Dewey: Cora may be the face of decisions, but I find it hard to believe he would ignore the huge volume of data and advice provided to him including from people like Jason Varitek and Andrew Bailey.
dewey – But it’s a good hurt, kinda like when you bench-press 300 pounds ;o)
fever, it’s closer (not quite) to my bench holding 300 lbs when I’m on it…
Dewey – the question I’m seeing then is who can bench press you pressing on a bench? Exercise for them, free kiddie ride for you, win-win.
dewey – George Foster used to bench press Johnny Bench, that’s how strong Foster was.
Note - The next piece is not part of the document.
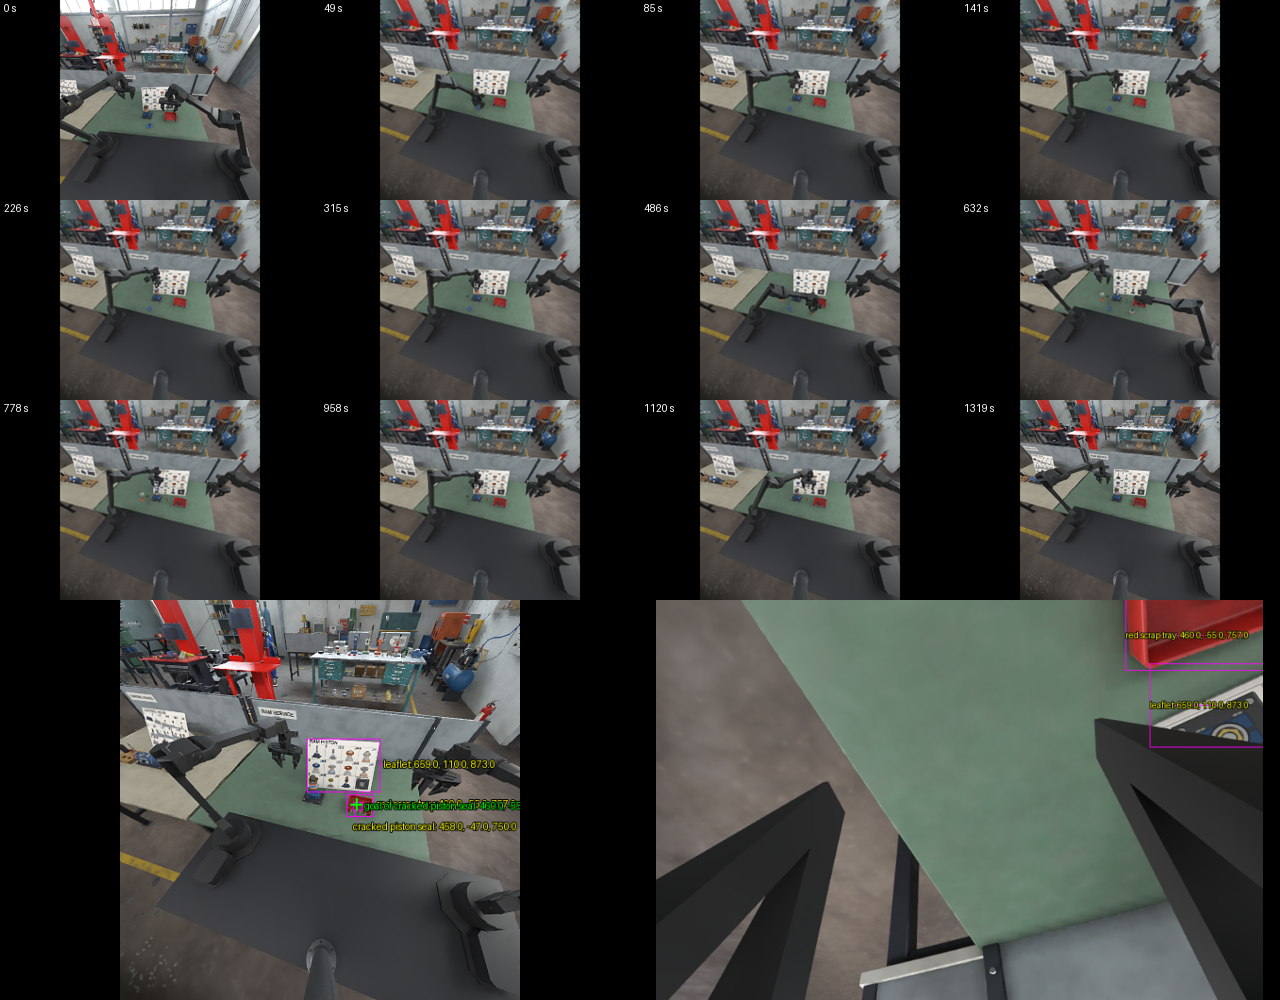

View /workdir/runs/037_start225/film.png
Johnny weighed less than 200 though.
too soon to call hendriks the “closer”
at best he is a co-closer with chapman but it might be aroldis who gets the first chances. very deep BP overall.
whitlock + slaten will battle for saves starting next yr
I know I really wanted to be on Boston’s pitching staff this season. Feel like I deserved it too…Guess my job is going to Garrett Whitlock though. Gonna have to settle for young adults softball again this year.
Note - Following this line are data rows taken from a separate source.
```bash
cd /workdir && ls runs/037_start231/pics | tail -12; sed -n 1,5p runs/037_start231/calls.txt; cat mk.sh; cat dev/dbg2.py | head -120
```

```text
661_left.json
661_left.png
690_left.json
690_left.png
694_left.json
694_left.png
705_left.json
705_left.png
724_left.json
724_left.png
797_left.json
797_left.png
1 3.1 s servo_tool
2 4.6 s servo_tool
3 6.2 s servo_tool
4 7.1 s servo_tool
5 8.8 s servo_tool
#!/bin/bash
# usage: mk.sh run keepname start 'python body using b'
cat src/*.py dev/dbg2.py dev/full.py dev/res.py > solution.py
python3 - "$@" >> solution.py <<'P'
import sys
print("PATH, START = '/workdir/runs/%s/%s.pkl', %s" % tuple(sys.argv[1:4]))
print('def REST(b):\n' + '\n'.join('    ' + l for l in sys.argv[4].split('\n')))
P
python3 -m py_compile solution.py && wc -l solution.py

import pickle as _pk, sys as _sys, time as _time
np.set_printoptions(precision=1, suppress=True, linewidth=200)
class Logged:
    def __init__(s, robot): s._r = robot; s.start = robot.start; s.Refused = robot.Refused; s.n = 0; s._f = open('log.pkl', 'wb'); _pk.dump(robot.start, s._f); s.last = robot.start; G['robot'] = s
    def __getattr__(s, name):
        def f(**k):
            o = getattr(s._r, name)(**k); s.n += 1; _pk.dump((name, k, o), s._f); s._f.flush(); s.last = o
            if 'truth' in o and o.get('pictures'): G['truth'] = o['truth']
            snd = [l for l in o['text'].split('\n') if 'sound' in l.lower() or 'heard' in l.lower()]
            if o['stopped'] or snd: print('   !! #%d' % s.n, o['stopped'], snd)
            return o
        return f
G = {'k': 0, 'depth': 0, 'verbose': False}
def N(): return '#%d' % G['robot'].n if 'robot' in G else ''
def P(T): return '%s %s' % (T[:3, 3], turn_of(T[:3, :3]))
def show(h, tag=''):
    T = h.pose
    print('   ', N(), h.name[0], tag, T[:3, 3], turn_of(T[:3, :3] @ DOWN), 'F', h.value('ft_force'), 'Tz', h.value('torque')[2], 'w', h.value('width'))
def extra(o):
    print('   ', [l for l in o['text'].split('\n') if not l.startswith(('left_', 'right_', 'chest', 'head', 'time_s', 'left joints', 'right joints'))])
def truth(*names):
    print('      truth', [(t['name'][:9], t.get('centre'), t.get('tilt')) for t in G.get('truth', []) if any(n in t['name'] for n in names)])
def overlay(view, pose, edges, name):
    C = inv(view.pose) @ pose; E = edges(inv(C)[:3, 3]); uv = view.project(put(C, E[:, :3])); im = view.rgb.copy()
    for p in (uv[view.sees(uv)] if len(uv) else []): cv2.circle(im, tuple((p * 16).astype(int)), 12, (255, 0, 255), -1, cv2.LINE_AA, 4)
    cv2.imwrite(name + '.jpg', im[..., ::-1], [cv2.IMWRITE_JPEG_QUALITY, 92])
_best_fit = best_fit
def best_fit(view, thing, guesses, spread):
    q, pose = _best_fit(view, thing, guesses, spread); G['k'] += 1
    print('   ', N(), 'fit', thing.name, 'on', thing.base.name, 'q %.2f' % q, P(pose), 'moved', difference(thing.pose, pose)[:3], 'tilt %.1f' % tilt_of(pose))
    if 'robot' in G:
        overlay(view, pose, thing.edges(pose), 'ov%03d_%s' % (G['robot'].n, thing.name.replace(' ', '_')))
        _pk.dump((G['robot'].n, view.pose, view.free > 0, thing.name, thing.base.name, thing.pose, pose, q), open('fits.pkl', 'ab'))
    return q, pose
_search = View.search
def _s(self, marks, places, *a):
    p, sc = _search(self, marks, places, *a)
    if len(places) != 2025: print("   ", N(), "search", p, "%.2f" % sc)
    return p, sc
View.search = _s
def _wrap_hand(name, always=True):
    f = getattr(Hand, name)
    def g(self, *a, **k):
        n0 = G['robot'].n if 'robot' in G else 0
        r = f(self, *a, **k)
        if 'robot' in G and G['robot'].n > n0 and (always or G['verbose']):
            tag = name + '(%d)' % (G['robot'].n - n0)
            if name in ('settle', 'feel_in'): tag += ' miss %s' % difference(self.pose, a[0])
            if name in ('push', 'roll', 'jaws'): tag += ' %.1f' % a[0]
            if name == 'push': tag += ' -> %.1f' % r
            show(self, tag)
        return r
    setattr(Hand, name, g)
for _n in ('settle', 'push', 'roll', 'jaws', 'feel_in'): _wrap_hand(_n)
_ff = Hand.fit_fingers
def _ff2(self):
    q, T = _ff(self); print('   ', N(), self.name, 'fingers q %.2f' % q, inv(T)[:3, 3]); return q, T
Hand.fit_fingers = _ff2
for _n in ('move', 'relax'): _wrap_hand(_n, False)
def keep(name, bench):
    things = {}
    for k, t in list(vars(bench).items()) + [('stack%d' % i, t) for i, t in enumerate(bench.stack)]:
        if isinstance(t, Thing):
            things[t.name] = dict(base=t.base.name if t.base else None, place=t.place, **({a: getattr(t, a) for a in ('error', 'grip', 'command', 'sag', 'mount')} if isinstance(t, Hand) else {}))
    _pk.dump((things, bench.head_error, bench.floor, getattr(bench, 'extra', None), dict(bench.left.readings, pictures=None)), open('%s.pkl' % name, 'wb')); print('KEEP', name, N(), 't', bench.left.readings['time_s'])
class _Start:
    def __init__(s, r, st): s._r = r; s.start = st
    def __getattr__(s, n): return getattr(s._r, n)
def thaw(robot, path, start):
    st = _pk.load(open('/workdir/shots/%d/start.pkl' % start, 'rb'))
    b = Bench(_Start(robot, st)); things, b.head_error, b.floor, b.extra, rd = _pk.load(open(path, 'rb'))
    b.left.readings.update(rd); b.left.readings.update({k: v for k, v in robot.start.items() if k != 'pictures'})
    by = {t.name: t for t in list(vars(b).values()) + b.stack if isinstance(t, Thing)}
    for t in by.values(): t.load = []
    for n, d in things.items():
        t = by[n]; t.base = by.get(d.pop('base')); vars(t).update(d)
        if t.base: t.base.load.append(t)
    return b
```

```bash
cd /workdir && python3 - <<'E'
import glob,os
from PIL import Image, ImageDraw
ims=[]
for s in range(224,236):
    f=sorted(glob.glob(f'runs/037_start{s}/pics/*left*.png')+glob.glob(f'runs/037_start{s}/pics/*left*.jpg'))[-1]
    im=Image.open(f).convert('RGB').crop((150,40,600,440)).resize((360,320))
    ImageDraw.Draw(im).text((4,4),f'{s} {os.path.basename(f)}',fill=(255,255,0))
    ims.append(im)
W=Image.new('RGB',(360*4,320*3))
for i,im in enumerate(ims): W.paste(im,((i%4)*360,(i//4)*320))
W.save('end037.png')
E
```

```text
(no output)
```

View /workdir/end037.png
And now I just got word that I didn’t make that team either, so…to the video game console I go, and broken…
Is the recovery speed actually telling us something bigger about how we should handle pitchers after these kinds of injuries?”
It appears to be telling us that the newer technique of “internal brace” is less intrusive than the older method known as “Tommy John Surgery.”
But they were clear the data is not clear yet. The trend in faster healing times isn’t confirmed with a large enough sample size.
bcjd – They were also clear that relievers can return faster because they don’t have to build up the arm strength that starters do.
If Whitlock was still a starter, he wouldn’t be on the OD roster.
Fever – brace procedures are also so much easier (comparatively) than TJ…. look at Brock Purdy in the NFL. Guy came back as a full effort quarterback after his roughly 8-9 month stint. I don’t recall the exact surgery month, but I suspect it was end of Jan or early Feb considering he messed things up in the championship game and he didn’t miss much playing time the following season.
They’ll watch him for sure, but, the concern level just isn’t as high
And 50% for game two..
Its March and he hasn’t thrown a single pitch to batters but he will be ready opening day? Sure. I believe you Cora. Every other pitcher needs 6 weeks to get ready but Whit is a special breed that only needs 3 weeks.
I believe thats the approach he took with the whole staff in 2019….
GA: The organization took that approach. You succeed or fail as an organization.
suit – it was cora’s idea. Period.
GaSox – That year was the worst ST and regular season managing I’ve ever witnessed in my lifetime.
Cora’s words will forever live in infamy, paraphrasing: “Winning isn’t important in April or May, it’s more important to keep the players well rested for a long October run”.
The whole organization went along with the plan in 2019 from Dombrowski down to the players.
Sometimes it just seems like Cora is talking out of his a$$.
Justin Wilson is this year’s Joely Rodriguez. DFA him now! Even Worcester is too good for him.
well, we all know what a straight up honest guy Cora is so this must be fact.
I never trust a word out of that cheater’s mouth.
I could see Whitlock in the closer’s role
Agreed. I think he has the mentality to be a closer.